Synthesis of Eu-Doped Bi2O3/CeO2 Composite with Enhanced Photocatalytic Activity by a Facile Sol–Gel–Calcination Route

Abstract

Eu-Doped Bi2O3/CeO2 composites were successfully synthesized by a facile sol–gel–calcination route. The as-prepared composites were prepared with different molar ratios of Bi/Ce/Eu by the sol–gel route, and then calcined at 500°C for 2 h. The photocatalytic efficiencies of all composites were tested by degradation of methyl orange (MO) under visible light irradiation. The result suggested that the best composite is the one that was prepared with a Bi/Ce/Eu mole ratio of 8 : 8 : 1, and achieved a MO degradation rate of nearly 98.5 % within 2 h of irradiation. The as-prepared composites were characterized by X-ray diffraction, scanning electron microscopy, inductively coupled plasma mass spectrometry, X-ray photoelectron spectroscopy, Fourier transform infrared spectroscopy, UV-visible diffuse reflectance spectroscopy, and photoluminescence spectroscopy. The X-ray diffraction and scanning electron microscopy results suggested that Eu doping may have led to some lattice distortion and particle aggregation that enhanced the photocatalytic activity of the photocatalyst.

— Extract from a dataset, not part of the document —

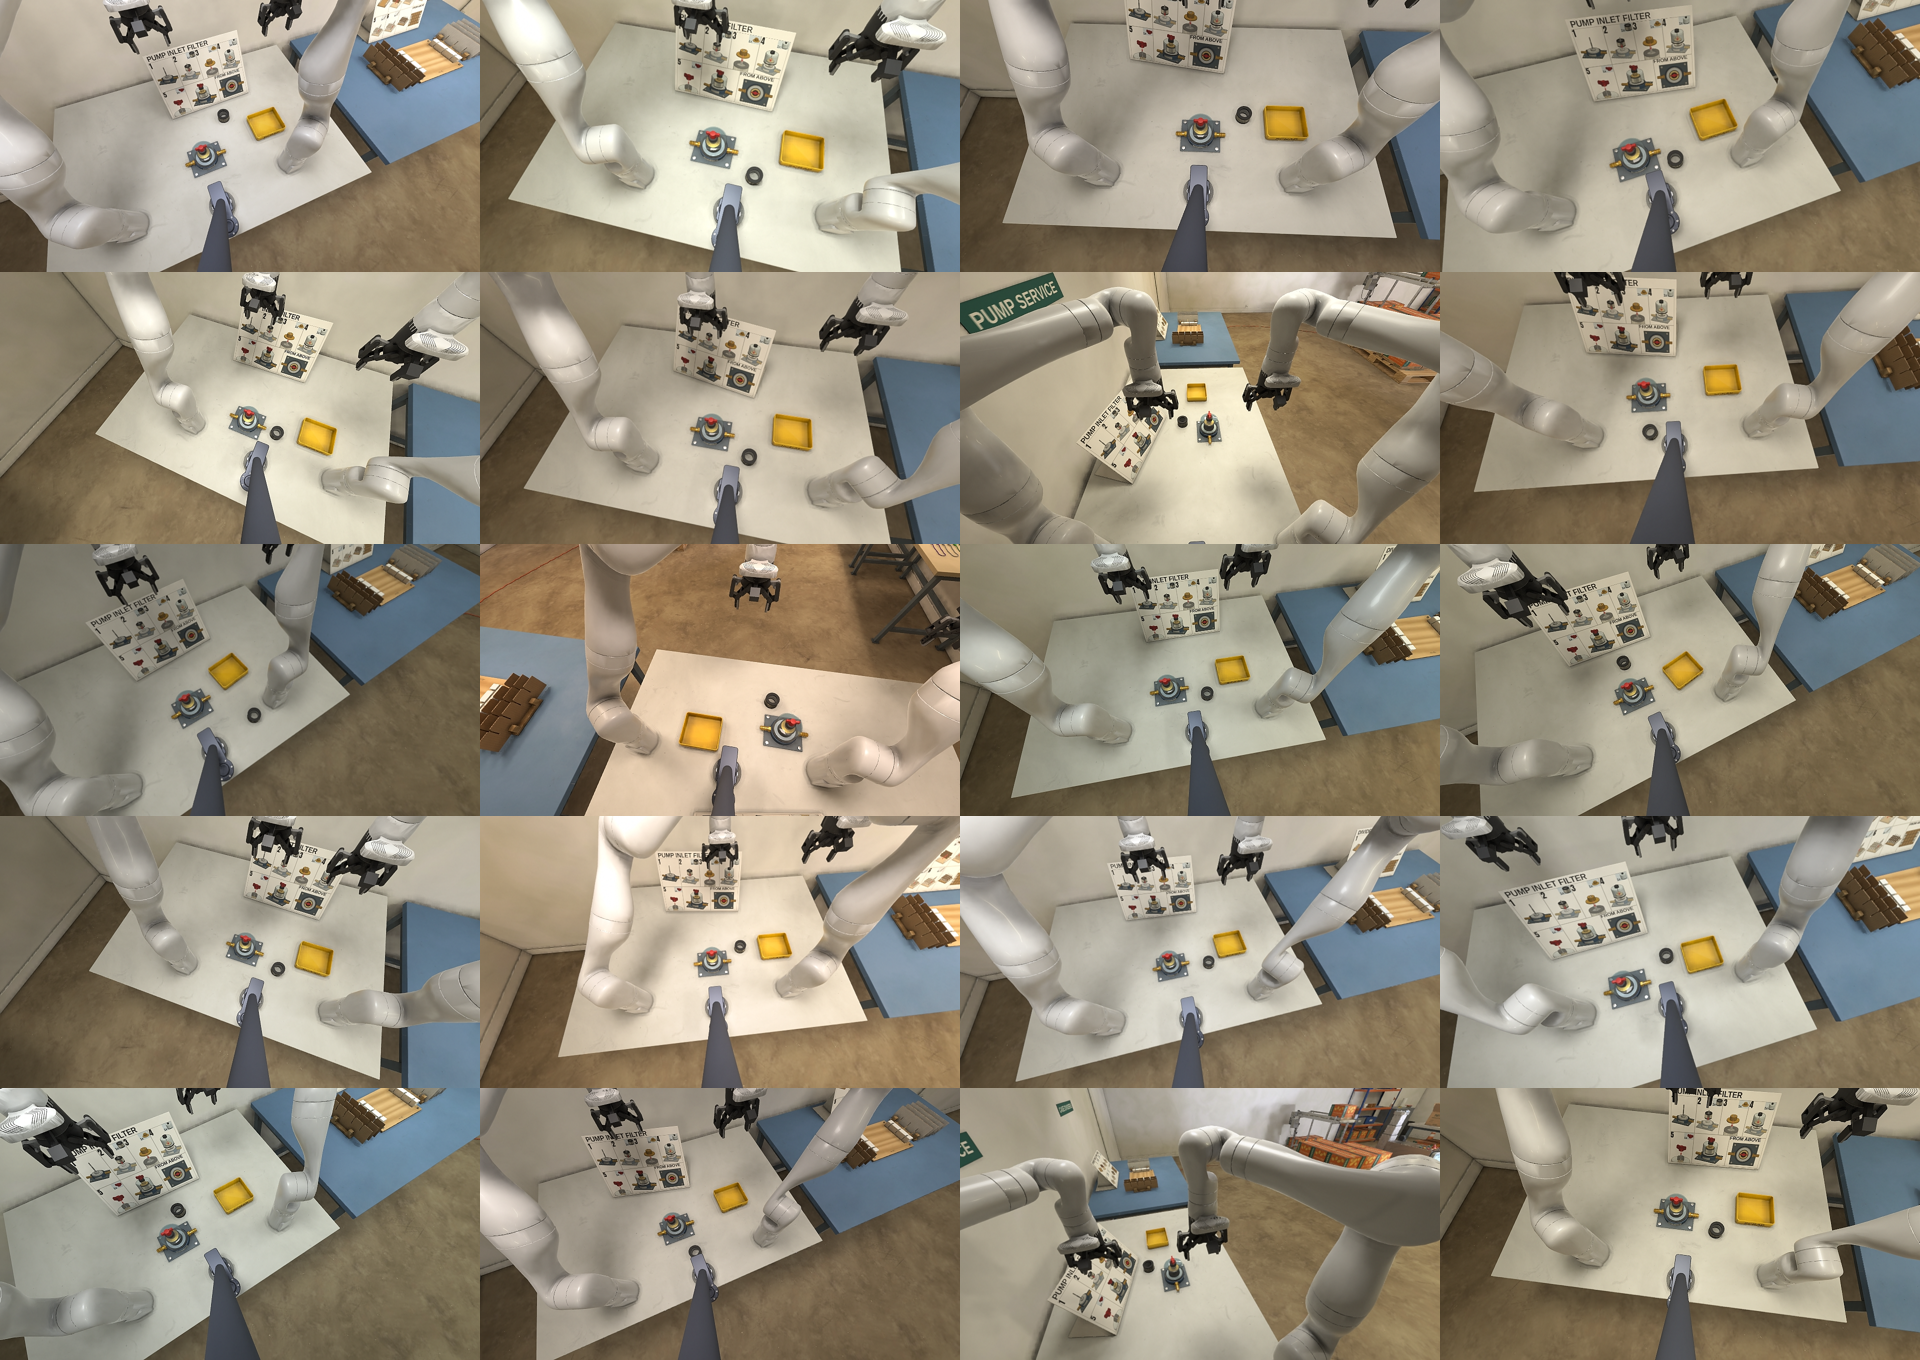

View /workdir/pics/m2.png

The UV-visible diffuse reflectance spectroscopy and photoluminescence spectroscopy results showed that Eu-doped Bi2O3/CeO2 exhibited higher visible light response properties and enhanced separation of the photogenerated electron–hole pairs, which is the main reason for the higher photocatalytic activity. In general, this study could provide a facile route to synthesize Eu-doped Bi2O3/CeO2 composites with enhanced photocatalytic activity by a sol–gel–calcination route for environmental purification.